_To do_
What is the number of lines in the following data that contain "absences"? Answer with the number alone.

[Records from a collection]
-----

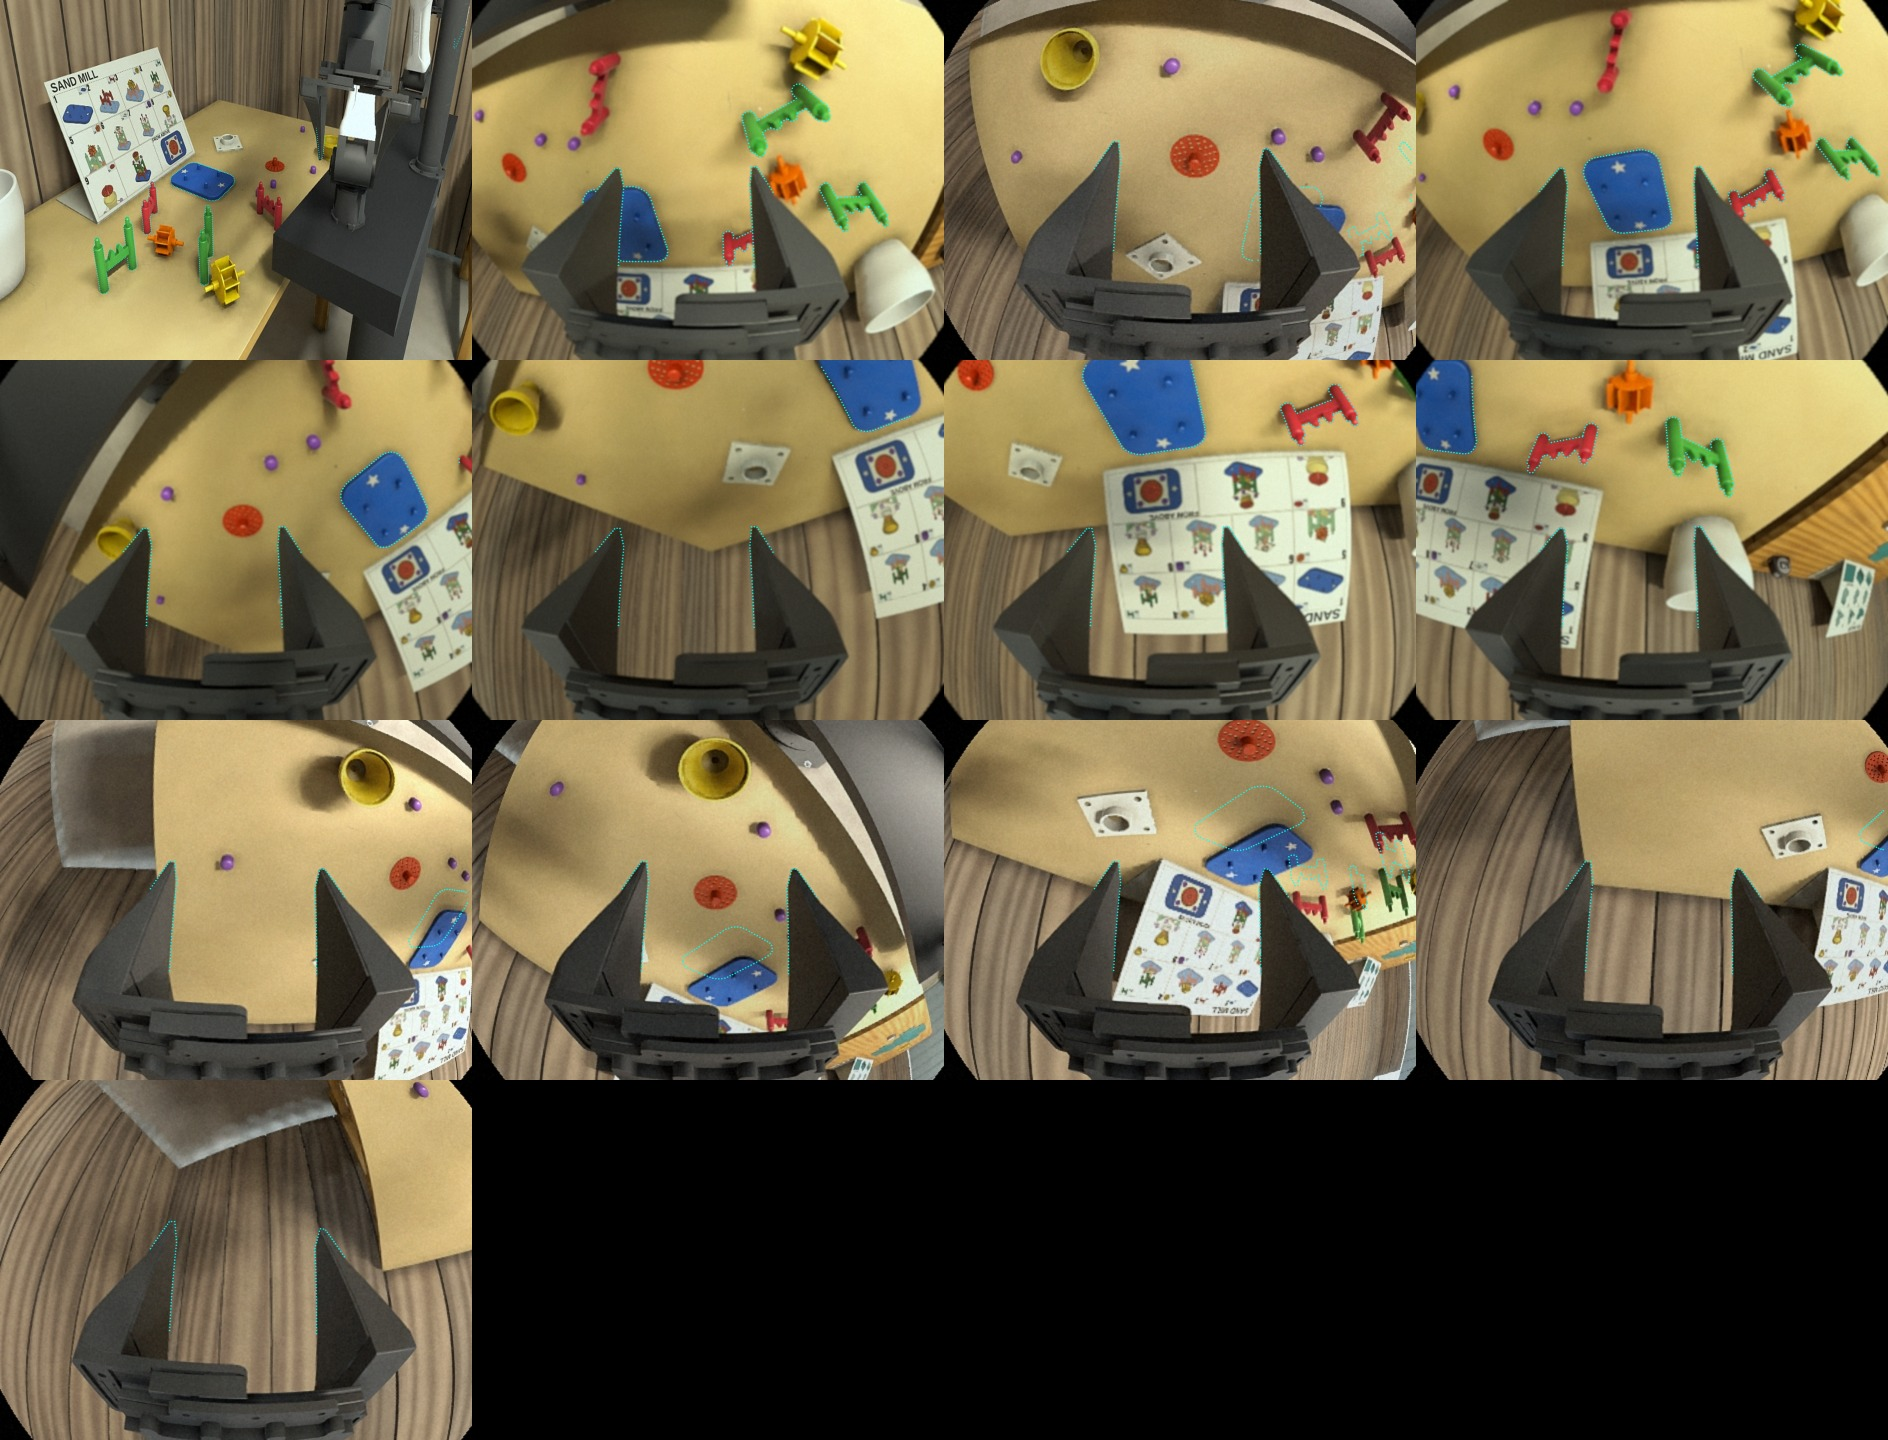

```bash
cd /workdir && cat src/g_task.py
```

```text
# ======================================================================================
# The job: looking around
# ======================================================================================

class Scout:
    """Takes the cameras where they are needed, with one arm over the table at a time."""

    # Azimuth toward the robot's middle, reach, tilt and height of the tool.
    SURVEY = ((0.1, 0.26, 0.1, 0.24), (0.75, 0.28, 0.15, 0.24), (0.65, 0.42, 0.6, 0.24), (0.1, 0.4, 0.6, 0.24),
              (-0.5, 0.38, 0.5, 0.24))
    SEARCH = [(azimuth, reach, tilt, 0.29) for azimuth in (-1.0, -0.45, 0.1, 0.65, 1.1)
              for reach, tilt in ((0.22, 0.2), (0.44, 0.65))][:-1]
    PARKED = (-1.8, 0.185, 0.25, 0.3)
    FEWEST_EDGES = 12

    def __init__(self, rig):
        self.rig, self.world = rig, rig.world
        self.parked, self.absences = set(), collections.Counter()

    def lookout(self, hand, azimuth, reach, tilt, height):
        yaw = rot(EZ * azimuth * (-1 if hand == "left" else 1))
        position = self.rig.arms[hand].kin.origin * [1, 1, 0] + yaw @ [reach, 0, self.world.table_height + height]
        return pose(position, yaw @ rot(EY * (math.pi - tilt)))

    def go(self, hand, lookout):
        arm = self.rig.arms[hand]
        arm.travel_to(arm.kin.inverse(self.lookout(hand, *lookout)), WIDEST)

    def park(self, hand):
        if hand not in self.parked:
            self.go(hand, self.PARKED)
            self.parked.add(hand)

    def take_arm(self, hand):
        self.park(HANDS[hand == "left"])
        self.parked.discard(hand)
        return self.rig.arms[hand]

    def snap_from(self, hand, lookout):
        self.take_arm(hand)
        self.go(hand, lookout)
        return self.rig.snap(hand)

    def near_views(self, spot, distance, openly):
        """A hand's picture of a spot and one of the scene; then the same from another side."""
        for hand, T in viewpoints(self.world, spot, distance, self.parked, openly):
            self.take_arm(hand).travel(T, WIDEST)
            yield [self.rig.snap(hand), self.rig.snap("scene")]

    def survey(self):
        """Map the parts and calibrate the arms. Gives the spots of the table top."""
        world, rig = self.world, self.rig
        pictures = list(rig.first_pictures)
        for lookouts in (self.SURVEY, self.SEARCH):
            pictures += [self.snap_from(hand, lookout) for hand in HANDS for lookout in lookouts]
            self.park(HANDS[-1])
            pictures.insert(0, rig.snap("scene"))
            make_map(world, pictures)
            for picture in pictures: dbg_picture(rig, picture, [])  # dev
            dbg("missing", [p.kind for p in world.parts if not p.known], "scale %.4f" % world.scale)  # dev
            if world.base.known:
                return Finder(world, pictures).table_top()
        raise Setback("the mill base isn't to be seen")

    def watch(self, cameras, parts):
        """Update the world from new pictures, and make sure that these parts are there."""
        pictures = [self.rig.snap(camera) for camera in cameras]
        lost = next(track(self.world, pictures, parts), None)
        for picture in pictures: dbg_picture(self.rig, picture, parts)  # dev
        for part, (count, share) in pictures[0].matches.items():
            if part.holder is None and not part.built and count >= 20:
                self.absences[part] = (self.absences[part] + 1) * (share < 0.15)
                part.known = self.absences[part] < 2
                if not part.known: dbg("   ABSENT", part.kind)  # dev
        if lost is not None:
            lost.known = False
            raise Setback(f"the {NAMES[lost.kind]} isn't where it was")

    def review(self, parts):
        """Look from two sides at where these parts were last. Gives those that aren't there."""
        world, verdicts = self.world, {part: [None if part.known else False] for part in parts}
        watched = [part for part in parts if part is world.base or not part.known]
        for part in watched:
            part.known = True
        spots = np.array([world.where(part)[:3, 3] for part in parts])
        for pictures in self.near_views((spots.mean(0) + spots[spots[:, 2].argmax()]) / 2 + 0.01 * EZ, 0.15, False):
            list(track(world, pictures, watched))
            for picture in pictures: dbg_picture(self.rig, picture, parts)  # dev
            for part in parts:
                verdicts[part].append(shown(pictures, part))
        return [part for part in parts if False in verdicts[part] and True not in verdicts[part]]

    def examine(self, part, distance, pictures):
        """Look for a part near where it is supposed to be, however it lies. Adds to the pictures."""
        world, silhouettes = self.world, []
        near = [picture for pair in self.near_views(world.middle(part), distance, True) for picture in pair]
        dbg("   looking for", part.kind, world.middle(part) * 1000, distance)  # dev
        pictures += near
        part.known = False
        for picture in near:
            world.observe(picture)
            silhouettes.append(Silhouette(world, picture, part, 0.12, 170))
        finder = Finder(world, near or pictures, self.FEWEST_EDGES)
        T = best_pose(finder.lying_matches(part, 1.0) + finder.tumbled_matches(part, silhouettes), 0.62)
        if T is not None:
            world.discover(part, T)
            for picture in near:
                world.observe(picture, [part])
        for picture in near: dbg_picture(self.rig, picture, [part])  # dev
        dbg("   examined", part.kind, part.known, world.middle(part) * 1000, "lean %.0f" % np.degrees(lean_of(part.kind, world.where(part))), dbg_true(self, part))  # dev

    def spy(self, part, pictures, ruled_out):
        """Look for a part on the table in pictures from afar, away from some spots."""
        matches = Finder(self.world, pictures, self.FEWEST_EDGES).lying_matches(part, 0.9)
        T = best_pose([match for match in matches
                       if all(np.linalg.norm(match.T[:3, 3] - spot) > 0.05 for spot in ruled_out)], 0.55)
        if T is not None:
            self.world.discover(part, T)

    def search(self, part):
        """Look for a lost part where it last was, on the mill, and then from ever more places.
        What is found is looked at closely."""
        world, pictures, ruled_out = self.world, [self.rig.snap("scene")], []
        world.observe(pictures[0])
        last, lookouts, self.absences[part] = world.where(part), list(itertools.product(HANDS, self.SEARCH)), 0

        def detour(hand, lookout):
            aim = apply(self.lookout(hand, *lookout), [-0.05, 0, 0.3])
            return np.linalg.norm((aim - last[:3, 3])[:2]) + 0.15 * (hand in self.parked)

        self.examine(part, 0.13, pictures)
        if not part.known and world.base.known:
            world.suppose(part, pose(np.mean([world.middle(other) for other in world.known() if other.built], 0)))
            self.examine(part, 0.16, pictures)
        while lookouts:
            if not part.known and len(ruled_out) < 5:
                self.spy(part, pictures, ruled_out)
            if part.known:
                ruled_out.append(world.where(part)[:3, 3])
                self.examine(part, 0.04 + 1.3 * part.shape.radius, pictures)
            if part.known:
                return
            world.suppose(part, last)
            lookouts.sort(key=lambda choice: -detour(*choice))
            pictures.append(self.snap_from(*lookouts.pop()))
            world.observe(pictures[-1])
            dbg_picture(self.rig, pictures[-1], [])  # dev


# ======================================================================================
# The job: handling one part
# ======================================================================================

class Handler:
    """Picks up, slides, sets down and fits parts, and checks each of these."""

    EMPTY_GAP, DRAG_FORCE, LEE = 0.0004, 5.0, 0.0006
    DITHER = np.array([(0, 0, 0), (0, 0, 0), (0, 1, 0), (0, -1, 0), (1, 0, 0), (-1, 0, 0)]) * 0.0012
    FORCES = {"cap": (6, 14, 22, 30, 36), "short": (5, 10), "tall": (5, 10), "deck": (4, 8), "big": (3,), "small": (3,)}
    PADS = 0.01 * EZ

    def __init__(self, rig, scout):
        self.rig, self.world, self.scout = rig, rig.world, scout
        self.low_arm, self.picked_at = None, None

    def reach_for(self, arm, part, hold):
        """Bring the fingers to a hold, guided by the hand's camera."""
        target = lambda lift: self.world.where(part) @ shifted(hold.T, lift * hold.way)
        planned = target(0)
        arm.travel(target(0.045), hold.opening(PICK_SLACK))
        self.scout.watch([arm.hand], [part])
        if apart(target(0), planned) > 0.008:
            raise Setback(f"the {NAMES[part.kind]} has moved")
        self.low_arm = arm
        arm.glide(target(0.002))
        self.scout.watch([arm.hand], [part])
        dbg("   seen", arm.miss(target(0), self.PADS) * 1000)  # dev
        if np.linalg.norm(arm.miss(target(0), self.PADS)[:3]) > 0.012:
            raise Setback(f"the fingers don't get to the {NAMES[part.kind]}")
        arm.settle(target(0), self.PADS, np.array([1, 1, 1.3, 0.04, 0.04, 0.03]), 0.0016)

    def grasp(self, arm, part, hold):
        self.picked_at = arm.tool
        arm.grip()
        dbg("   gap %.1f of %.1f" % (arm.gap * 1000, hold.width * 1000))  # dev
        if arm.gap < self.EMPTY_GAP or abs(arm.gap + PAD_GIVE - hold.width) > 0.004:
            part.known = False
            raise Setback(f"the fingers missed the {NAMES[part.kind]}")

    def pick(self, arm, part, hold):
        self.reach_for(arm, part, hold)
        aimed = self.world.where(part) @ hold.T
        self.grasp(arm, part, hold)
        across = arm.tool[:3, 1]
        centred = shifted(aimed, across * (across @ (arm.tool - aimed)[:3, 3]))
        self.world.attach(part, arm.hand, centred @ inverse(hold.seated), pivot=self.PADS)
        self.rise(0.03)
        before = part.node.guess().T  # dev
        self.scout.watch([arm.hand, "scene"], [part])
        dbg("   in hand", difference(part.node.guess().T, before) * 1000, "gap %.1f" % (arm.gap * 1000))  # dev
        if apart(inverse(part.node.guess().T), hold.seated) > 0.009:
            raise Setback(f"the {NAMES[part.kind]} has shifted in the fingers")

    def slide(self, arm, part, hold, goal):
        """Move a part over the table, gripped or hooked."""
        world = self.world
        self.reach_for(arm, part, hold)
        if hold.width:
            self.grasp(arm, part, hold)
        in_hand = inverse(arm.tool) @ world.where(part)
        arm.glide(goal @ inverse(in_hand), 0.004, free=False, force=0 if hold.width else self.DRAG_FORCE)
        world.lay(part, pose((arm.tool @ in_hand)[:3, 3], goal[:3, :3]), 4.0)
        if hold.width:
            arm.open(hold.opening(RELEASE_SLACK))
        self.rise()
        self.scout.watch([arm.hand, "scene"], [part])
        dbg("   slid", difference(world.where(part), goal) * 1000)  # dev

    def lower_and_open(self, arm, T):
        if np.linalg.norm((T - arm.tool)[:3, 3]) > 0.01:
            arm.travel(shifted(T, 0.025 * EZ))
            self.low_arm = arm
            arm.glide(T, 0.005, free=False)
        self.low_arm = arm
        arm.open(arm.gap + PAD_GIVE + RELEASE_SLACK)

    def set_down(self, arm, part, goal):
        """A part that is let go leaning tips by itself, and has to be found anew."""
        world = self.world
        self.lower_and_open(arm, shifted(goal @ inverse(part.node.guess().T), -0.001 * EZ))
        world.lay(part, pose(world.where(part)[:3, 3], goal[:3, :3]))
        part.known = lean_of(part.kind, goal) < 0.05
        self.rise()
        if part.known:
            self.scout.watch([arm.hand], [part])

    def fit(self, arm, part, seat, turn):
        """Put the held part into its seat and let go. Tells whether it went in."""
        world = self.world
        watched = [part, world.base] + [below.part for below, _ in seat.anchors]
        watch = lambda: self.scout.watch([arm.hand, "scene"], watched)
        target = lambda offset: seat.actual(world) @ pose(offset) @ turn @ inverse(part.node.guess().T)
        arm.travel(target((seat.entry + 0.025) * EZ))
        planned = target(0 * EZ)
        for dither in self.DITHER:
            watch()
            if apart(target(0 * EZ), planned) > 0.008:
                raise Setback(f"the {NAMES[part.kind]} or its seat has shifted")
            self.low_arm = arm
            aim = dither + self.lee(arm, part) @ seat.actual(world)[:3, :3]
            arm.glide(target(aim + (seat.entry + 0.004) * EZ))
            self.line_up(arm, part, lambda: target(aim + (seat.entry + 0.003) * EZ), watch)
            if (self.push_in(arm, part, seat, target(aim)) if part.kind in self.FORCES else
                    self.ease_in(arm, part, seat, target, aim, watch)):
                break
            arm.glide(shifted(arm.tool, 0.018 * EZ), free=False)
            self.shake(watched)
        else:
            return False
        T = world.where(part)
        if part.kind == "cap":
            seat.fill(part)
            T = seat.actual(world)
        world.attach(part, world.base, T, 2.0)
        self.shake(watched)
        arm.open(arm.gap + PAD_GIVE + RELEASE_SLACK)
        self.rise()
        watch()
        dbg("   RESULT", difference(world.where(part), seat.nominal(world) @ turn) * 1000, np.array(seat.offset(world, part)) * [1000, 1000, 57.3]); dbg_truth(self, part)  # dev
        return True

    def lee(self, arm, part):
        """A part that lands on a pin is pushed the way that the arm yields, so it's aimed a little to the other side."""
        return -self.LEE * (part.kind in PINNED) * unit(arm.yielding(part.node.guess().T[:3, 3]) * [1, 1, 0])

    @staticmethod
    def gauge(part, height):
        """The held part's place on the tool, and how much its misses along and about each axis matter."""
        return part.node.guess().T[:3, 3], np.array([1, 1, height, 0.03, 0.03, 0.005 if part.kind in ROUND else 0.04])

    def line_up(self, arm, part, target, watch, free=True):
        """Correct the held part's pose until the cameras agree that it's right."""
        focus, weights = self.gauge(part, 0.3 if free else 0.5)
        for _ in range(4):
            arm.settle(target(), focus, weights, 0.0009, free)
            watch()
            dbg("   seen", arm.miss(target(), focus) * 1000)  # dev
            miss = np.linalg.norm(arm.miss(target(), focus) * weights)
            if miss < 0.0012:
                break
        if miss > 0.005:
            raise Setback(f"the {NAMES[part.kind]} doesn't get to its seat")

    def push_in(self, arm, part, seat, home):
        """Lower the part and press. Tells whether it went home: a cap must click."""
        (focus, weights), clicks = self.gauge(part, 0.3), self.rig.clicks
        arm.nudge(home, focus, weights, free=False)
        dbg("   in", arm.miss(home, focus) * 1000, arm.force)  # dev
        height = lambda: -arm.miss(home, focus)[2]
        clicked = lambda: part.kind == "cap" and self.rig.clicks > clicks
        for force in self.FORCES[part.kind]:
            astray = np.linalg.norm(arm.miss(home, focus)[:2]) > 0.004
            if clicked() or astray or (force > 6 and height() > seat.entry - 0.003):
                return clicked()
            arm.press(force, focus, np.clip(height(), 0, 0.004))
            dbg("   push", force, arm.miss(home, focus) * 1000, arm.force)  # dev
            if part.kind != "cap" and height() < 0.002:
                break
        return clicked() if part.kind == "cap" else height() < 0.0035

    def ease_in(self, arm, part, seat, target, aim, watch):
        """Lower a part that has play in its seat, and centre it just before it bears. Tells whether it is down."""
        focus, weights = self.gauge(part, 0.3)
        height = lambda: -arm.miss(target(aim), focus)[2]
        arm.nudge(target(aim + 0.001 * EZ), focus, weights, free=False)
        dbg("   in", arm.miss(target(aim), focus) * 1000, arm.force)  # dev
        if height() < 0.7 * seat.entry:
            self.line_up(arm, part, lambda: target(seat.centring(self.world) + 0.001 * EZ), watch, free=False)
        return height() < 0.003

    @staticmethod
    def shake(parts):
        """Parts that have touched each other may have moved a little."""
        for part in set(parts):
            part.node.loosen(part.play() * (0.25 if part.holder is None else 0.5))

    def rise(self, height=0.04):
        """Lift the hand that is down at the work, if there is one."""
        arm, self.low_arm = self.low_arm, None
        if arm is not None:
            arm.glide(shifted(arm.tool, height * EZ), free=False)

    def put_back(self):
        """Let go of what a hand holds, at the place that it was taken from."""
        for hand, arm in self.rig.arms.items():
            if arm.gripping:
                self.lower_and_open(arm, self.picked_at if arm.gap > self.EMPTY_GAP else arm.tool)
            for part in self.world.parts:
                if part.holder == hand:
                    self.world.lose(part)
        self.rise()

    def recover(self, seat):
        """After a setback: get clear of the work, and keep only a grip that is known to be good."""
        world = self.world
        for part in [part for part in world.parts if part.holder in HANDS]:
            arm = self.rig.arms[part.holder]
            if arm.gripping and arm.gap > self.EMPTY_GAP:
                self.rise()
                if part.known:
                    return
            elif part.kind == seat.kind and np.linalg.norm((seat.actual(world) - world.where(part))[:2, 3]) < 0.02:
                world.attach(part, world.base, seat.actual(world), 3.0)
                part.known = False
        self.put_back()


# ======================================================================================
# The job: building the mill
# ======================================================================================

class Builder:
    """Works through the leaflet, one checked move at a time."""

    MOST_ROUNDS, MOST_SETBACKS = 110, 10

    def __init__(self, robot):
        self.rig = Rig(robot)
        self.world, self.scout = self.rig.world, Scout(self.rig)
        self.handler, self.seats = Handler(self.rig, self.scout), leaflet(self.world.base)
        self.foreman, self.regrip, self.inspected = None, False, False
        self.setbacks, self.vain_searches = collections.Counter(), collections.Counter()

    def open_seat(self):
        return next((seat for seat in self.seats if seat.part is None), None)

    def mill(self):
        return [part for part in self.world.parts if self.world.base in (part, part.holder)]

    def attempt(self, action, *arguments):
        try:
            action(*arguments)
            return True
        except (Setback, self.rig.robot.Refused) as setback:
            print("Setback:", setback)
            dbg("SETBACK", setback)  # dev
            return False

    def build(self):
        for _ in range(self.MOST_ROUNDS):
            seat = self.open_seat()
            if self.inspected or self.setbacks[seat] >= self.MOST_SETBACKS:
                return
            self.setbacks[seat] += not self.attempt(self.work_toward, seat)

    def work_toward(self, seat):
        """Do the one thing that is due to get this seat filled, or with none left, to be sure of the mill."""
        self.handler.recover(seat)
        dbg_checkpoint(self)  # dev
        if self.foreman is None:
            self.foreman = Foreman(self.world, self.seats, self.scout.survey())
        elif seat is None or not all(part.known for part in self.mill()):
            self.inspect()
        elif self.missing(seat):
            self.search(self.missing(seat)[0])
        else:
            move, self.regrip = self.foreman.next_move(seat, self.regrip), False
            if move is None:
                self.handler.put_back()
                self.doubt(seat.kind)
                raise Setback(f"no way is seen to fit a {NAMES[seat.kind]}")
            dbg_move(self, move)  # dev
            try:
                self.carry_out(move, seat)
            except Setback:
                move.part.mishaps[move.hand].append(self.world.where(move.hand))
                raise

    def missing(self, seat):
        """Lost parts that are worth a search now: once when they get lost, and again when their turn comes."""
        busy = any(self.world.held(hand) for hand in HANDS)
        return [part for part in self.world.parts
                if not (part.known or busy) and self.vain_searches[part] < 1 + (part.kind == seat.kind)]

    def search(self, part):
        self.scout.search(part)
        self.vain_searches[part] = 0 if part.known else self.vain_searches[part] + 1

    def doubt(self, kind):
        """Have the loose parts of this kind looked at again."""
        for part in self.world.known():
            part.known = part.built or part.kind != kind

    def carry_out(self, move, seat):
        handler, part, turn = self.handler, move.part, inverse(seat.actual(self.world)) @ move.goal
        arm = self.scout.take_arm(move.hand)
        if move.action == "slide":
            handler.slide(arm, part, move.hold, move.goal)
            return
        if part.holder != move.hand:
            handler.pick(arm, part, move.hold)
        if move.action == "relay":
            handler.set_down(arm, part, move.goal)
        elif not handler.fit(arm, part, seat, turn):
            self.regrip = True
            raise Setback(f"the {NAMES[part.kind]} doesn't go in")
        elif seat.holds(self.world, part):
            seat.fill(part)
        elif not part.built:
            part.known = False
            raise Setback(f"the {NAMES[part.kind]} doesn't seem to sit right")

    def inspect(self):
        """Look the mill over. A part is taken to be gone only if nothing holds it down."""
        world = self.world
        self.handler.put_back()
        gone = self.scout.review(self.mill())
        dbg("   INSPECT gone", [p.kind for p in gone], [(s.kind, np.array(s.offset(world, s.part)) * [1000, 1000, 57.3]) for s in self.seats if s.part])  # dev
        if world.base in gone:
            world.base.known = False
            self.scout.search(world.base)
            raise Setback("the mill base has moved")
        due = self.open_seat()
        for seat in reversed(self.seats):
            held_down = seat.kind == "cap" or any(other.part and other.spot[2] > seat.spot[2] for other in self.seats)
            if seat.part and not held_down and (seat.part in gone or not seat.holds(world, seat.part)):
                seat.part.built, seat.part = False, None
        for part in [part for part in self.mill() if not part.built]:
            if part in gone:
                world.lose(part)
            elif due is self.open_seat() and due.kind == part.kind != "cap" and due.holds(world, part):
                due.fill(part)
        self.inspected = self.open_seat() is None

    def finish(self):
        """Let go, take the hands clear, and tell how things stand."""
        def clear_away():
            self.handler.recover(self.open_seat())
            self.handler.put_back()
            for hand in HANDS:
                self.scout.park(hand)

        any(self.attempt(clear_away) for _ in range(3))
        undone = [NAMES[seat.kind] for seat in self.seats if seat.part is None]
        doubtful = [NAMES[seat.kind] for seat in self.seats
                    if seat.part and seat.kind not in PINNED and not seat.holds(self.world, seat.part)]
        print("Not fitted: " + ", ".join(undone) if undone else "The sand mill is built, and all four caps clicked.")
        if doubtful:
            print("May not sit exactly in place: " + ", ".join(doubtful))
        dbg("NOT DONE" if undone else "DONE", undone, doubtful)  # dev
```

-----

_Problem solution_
4